Learnings from Azim Premji Schools during COVID-19

Understanding different pedagogical approaches and strategies to engage students effectively in situations when normal school functioning is not possible

Two community classes at the same venue

The pandemic forced us to rethink several details of the teaching-learning process. Our school is in a small village, Bamor of Tonk district, with a large proportion of students from underprivileged backgrounds. The school has 247 students in grades 1 – 8, and this report is based on our work with students of all grades. 

During school closure, 60% of our students had no access to digital tools for online learning, and even for those who had access, in our experience, online learning was ineffective. Hence, we started exploring other strategies to engage our students meaningfully. Our end goal was simple – that our students should not forget what they had already learnt and should continue to keep pace with the basic curricular expectations as per the academic year, they are currently placed in, despite schools being shut. 

Therefore, our efforts were organised around – a) ensuring that all our students have a reasonable competency level on all basic capacities for their grade, and foundational literacy and numeracy across grades and b) optimise the use of all possible methods, available resources for maximum learning.

Our off-school engagements began in March 2020 when the lockdown was imposed. The entire journey since then can be divided into three phases: phase 1 was the online phase (video calls, sharing assignments on WhatsApp and simple phone calls); phase 2, which began in June 2020, centred around worksheet-based assignments with individual scaffolding through home visits; and phase 3, which began in July 2020, was around organising in-person sessions for community or village-based groups in safe, well-ventilated public spaces.

Each of these phases brought with it its own operational complexities – for example, finding appropriate public spaces for community-based classes, the roster for teachers, etc. While some of these are mentioned in this document, we have refrained from dwelling on details of such matters.

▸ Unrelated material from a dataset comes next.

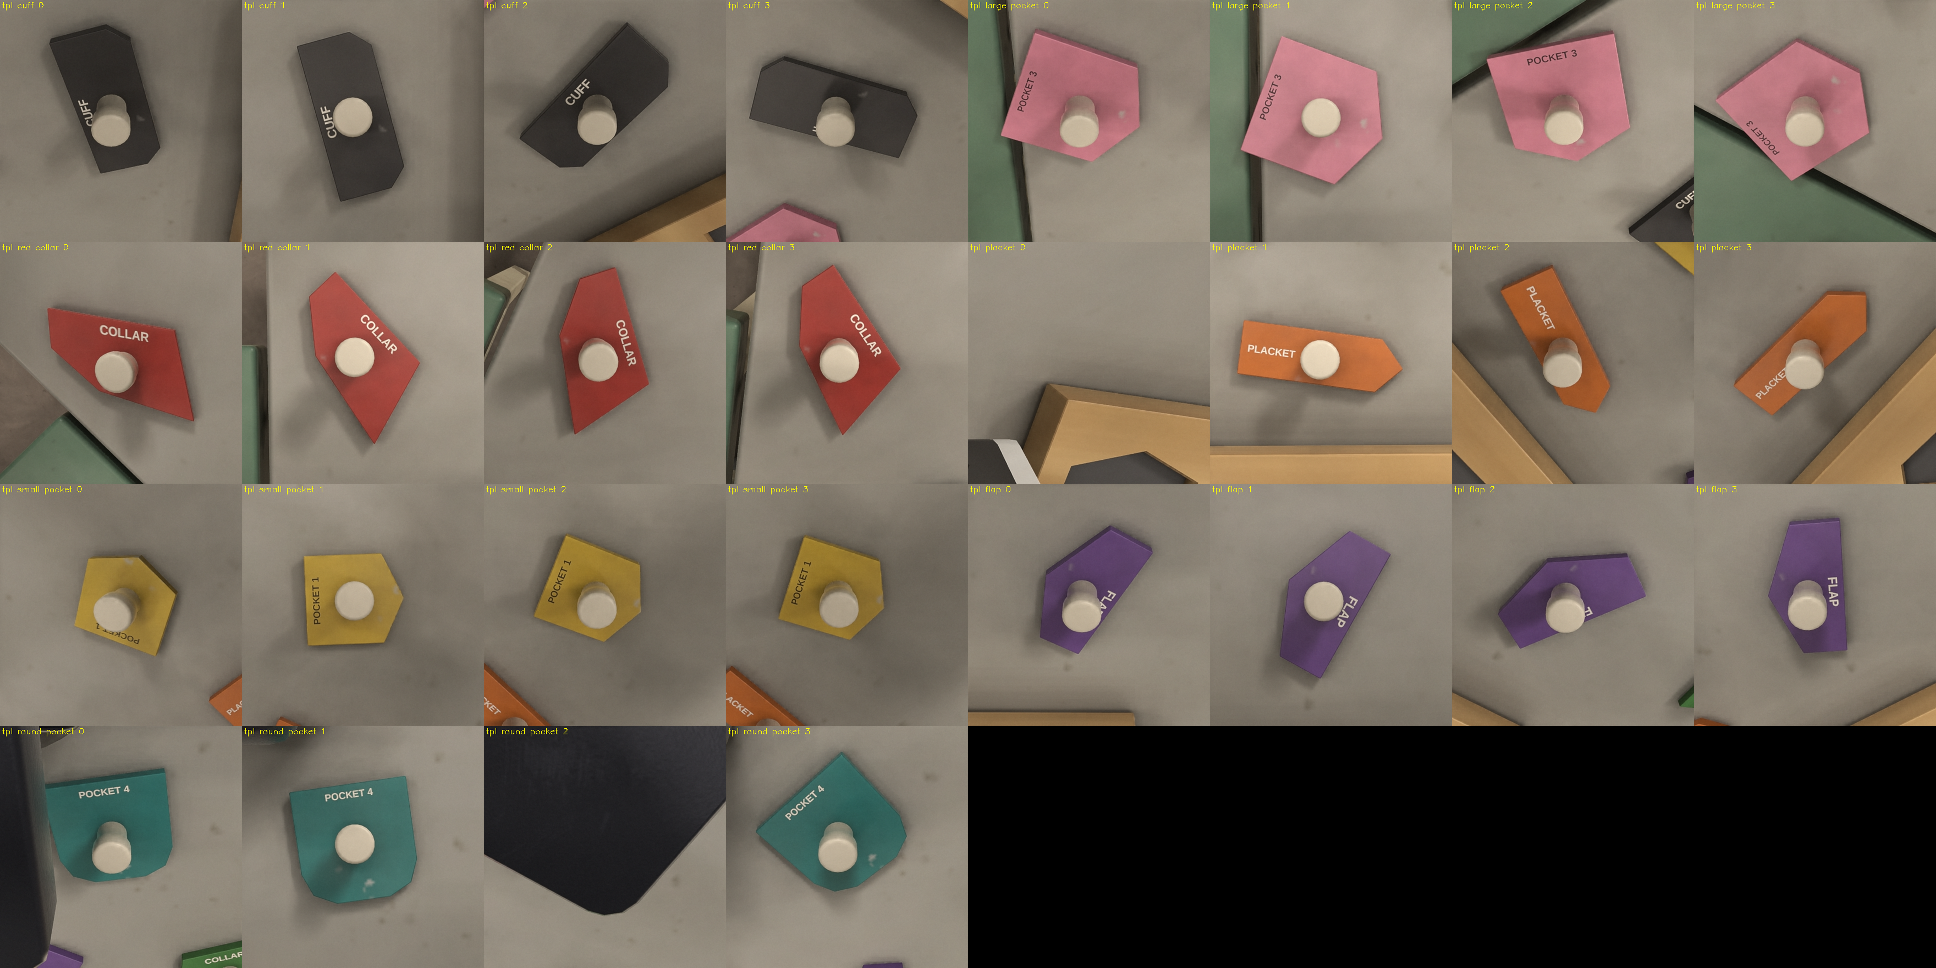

We learnt as we progressed through these phases, and our strategies improved and became more grounded and effective. We see these learnings as useful in making teaching-learning processes more effective not only in the current disrupted educational scenario but also as normal school functioning is restored. This document, hence, focuses on such insights from this experience, which are summarised below:

  1. We were faced with a situation where we had to plan for a mixed group of students from various classes (a multi-level, multi-grade class). Instead of segregating the group and engaging them on different tasks, we started each session with a common activity – such as discussion around a topic or reading a carefully selected set of library books – which engaged all students. These shared activities, which set a common rhythm for the group — and encouraged peer learning, were followed by activities differentiated based on grade and learning level.
  2. Across grades, all of us joined hands in working on foundational literacy and learnt to integrate language learning outcomes in the regular lesson plan for their respective subjects – making the approach of language across curriculum’ a reality. For instance, an EVS teacher of grade 5, while teaching her regular subject lessons, also ensured that her students could understand the text, summarise it in their words and comment on it in a systematic way – these are learning outcomes of language.
  3. To help students achieve foundational literacy, we went beyond textbooks and brought library books to the centre of our teaching in the form of one full session anchored in library books for purposive reading and writing. Students were free to choose any book to read followed by a range of choices in doing individual or small group assignments, such as drawing, selecting words beginning with a specific alphabet or those where a specific maatra was used, rewriting the story in one’s own words or narrating it to the entire class, etc. 
  4. While conducting classes in community spaces brought its own operational challenges, we converted the situation into a teaching opportunity. Situating lessons within their local context and using local resources made lessons more relatable. For instance, students learnt profit-loss by understanding local businesses of their liking such as selling chaat, and so on. 
  5. We were able to help students improve their writing skills through open-ended tasks – writing skills were one of the challenges we faced even when schools were functioning normally. Relevant tasks were given in continuation to the library class or other sessions located within local contexts. Students could choose to write on any books they had read or any observation they would have made while doing their projects, maintain a journal and then share it with peers for feedback, and so on. 
  6. We understood that a good relationship with students, their parents and the community directly influences continuity of engagement and learning and is hence essential. During the pandemic, we observed that when people saw that their own house or street could be a place of education, their attitude towards the school and teachers changed – there was more trust, sensitivity in interactions and cooperation in efforts. All this led to a better learning environment for the students. 
  7. Similarly, we understood that keeping our alumni engaged has its own advantages. They are our resident representatives in the community. Hence, they could help us in mobilising the community and aid students directly; also, their success could simply inspire younger students.

Because of all these efforts, learning loss for our students was minimised, and they also progressed within their grades, as indicated by our periodic tracking through regular assessments. Notably, student performances for grades 5 and 8 improved marginally for all and significantly for some in August 2021 when compared to similar data from March 2020. Therefore, it makes sense to continue these efforts in our normal course’ routine.

Hence, in this document, we also discuss our plan to include these efforts in our regular work as the education scenario becomes normal. These insights may seem obvious and sometimes common-sensical, but their operationalisation was complex and not easy to get habituated to. However, we realised their need and importance in these difficult times when circumstances compelled us, teachers, to think outside the class.